I analyzed the field and garden soil from the previous post, and it’s clear under the microscope that the structure is quite different between them. This is probably why there was a big difference in clarity when the samples had settled.
A single soil sample can vary quite a bit under the microscope, so I included two photos from each one to give a general idea of how they looked. I just held my iPhone up to the eyepiece on the microscope to take the pictures, so they are not the greatest quality. All photos are taken at 400x magnification.
What causes this difference?
The answer is probably humus. Humus is essentially the end of the line for living organisms. When something dies (a plant or animal), it is decomposed by a progression of smaller and smaller organisms. This process breaks large organic molecules down into smaller ones. Then, the material goes through mineralization and humification, both done by microorganisms. The microbes will transform organic matter into inorganic components (mineralization) and humic substances (humification). After humification, the material is considered stable (to varying extents), which means it has reduced or lost its potential to be broken down or mineralized further.

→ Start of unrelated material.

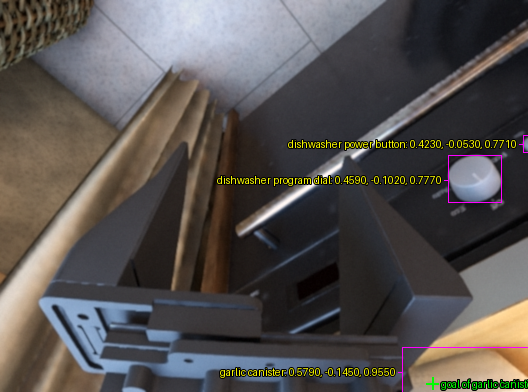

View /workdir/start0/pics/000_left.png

Humus benefits the soil in a number of ways. I might write a more in depth post on humus in the future, if there is any interest in that. For now, I’m just interested in the binding ability, since this is what most likely created the difference in clarity between the above samples. Humus causes particles in the soil to become organized into clumps, which improve the soil’s porosity and ability to hold water. You can see that the field soil, which has less organic matter, is just a dense carpet of small particles, while the garden soil is significantly less cluttered.
Microscopic organisms that live in the soil actually live in water. They survive in the thin film of water that surrounds soil particles, so despite living in soil, they actually swim to get around. Imagine a creature like the ciliate pictured below swimming in the soil on the right, compared to the soil on the left. Even if the amount of food available for it in each soil was the same, it would probably survive better in the “cleaner” soil, simply because it would be easier to get around and hunt. It would be like the difference between running on sand versus a paved surface.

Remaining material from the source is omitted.